Bild: Im Juli diesen Jahres erlitt Meghan Markle eine Fehlgeburt
Meine Frauenärztin war ungewöhnlich still, als sie mit dem Ultraschallgerät
meinen Unterleib ausleuchtete. Der kleine schwarze Fleck auf
grisselig-grauem Grund, das war mein Baby. Das weiße Flimmern, das ich bei
der letzten Untersuchung noch als ein schlagendes Herz erkannt hatte, war
nicht mehr da. „Es tut mir sehr leid“, sagte die Ärztin. „Das ist nicht
Ihre Schuld. Viele Kinder gehen in den ersten 12 Wochen ab.“
Abgehen. Dieses Wort. Es meint: Mein Kind war tot. Elf Wochen hatte es
gelebt, jetzt musste es aus mir herausoperiert werden. Ausschabung. Noch so
ein Wort.
In den Wochen danach sah ich nur schwangere Frauen und kleine Kinder. Alle
schienen Glück zu haben, außer mir. Ich zog mich ins Internet zurück,
googelte: Fehlgeburt Häufigkeit, Fehlgeburt vermeiden, Schwanger werden
nach Fehlgeburt. Ich las mich durch Foren, wo Frauen schrieben, die auch
Kinder verloren hatten. Eins, zwei, drei oder vier – ich verstand, dass
Fehlgeburten viel häufiger waren, als ich bis dahin dachte.
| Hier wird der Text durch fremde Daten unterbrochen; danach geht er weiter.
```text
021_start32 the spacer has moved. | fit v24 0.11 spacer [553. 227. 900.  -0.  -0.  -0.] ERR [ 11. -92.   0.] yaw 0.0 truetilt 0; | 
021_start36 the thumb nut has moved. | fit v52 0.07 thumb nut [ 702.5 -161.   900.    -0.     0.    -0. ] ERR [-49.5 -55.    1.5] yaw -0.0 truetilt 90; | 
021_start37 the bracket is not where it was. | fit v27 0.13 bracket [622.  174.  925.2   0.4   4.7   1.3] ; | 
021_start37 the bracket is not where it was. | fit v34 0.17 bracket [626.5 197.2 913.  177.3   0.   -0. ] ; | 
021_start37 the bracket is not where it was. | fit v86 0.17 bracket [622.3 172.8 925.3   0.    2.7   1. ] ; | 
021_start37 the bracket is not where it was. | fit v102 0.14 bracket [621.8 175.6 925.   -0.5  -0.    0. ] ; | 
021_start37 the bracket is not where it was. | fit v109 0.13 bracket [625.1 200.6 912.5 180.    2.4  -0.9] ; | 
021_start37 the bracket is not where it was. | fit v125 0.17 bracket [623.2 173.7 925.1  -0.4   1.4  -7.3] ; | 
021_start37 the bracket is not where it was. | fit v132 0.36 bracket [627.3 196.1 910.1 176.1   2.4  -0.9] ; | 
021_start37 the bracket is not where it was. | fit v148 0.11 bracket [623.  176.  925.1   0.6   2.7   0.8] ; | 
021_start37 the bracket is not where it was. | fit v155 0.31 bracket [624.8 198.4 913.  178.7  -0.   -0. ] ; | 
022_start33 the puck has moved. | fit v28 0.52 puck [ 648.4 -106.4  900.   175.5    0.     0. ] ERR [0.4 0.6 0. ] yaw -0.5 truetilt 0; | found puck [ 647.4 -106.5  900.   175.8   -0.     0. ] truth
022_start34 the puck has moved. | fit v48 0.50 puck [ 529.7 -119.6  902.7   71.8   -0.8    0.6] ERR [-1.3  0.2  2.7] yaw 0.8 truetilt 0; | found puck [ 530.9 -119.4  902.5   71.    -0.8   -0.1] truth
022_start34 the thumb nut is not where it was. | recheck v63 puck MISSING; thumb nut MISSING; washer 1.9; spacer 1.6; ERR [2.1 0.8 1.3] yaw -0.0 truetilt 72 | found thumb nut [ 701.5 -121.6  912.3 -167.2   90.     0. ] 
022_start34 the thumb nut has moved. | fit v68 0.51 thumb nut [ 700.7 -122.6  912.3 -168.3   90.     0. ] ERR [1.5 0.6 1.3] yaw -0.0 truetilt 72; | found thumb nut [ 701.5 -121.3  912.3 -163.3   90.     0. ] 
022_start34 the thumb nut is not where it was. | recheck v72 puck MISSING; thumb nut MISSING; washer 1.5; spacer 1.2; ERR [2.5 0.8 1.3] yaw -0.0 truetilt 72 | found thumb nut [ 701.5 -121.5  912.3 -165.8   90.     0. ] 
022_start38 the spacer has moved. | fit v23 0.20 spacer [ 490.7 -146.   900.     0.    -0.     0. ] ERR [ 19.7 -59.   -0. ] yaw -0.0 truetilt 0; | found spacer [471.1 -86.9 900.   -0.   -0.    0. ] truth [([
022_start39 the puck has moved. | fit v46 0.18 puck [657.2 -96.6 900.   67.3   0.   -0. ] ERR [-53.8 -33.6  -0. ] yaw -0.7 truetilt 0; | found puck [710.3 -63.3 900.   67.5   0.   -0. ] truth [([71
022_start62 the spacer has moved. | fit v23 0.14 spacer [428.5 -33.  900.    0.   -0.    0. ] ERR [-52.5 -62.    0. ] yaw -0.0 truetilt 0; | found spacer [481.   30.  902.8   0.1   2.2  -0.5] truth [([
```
Meghan Markle, Ehefrau von Prinz Harry, [1][hat in der New York Times einen
Text über ihre Fehlgeburt veröffentlicht]. Sie schreibt, wie sie beim
Wickeln ihres ersten Kindes einen Krampf spürte und zu Boden ging. „Ein
Kind zu verlieren löst eine fast unerträgliche Trauer aus. Viele haben sie
erlebt, aber kaum jemand spricht darüber“, schreibt sie. Gespräche über
Fehlgeburten seien noch immer mit ungerechtfertigter Scham verbunden. So
werde ein „Kreislauf einsamer Trauer“ fortgesetzt.
## Tabu und Häme
„Niemand redet darüber“, schrieb auch Michelle Obama über ihre beiden
Fehlgeburten. Und das US-amerikanische Model Chrissy Teigen wurde als mutig
gefeiert, als sie im Herbst die Totgeburt ihres Kindes öffentlich machte.
Heute besteht das Tabu gar nicht mehr unbedingt darin, dass niemand über
Fehlgeburten spricht, das zeigen diese prominenten Beispiele. Das Tabu
speist sich aus der Häme, die Frauen entgegenschlägt, die ihre Fehlgeburten
öffentlich machen. Über Meghan Markle schreiben Leute in den sozialen
Medien, die solle sich nicht so anstellen, als reiche, privilegierte Frau.
Andere werfen ihr vor, [2][sie würde die „Fehlgeburtskarte spielen“],
betreibe [3][„emotionalen Exhibitionismus“]. Beide Zitate stammen übrigens
von Männern.
Die Fehlgeburt von Chrissy Teigen kommentierte eine Bild-Reporterin:
[4][„Es gibt Dinge, die man nicht für Ruhm teilen sollte.“] Teigen habe
sich inszeniert für „Likes und Follower“. Na und?! Natürlich setzen Teigen
und Markle ihre Prominenz ein. Der Text einer unbekannten Bloggerin hätte
wohl kaum so viele Menschen erreicht. Ihnen deswegen vorzuwerfen, sie
würden sich wichtig machen, verhöhnt alle Frauen, die unter einer
Fehlgeburt gelitten haben – und es zeigt, wie anders Fehlgeburten noch
immer behandelt werden. Hätten Markle und Teigen auch solche Kommentare
bekommen, wenn sie eine schwere Krankheit öffentlich gemacht hätten?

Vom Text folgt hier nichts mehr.